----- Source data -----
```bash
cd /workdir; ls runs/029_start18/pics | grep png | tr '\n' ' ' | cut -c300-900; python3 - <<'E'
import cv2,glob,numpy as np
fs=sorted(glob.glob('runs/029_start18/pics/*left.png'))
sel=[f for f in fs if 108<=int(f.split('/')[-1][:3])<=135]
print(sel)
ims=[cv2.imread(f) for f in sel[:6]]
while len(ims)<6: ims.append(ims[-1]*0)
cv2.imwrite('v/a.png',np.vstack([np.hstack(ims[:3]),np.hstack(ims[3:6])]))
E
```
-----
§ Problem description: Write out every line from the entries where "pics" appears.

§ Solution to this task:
cd /workdir; ls runs/029_start18/pics | grep png | tr '\n' ' ' | cut -c300-900; python3 - <<'E'
fs=sorted(glob.glob('runs/029_start18/pics/*left.png'))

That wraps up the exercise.